Group calls for Facebook to divulge the concentrated power that chairman and CEO holds.

A group of major institutional investors, assembled in a spate of shareholder activism, is calling for Facebook to appoint an independent board chair, a position currently held by Mark Zuckerberg, who also serves as CEO.

“There is no check-and-balance at Facebook without an independent board chair—and Mark Zuckerberg’s totalitarian grip as both CEO and Board Chair must end,” said New York City Comptroller Scott M. Stringer, one of the co-filers. “Facebook’s unrelenting turmoil shows why independence and accountability matter—and why power should not be consolidated around one person. Outside shareholders have sounded the alarm on the need for real oversight and governance reforms, and it’s time for Facebook to listen.”

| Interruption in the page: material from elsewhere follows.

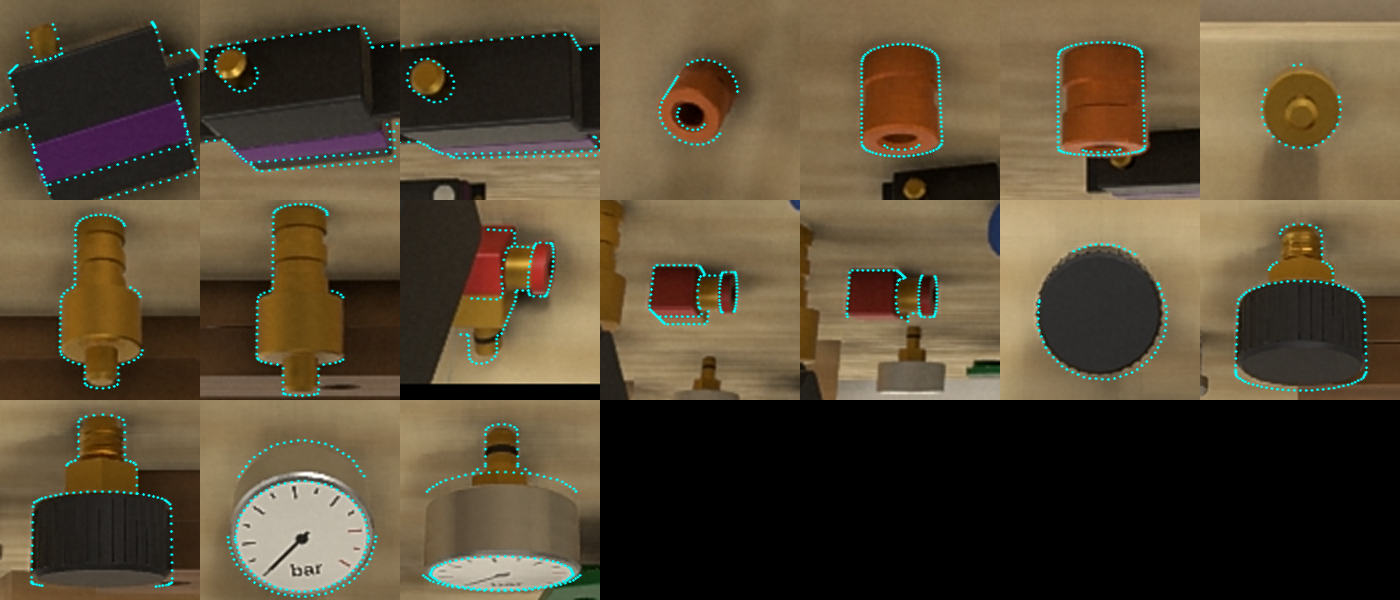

The group is comprised in part by the New York State Comptroller’s Office, Illinois State Treasury, Rhode Island Treasury, Connecticut Treasury, Vanguard, BlackRock, MFS, AllianceBernstein, American Funds, BNY Mellon, Goldman Sachs, John Hancock, JPMorgan, Putnam, and State Street.

The group sought an independent board chairman in its 2019 shareholder proposal. It released evidence revealing mutual funds joined the supermajority (68%) of Facebook’s outside shareholders who voted against management’s opposition of an independent board chair.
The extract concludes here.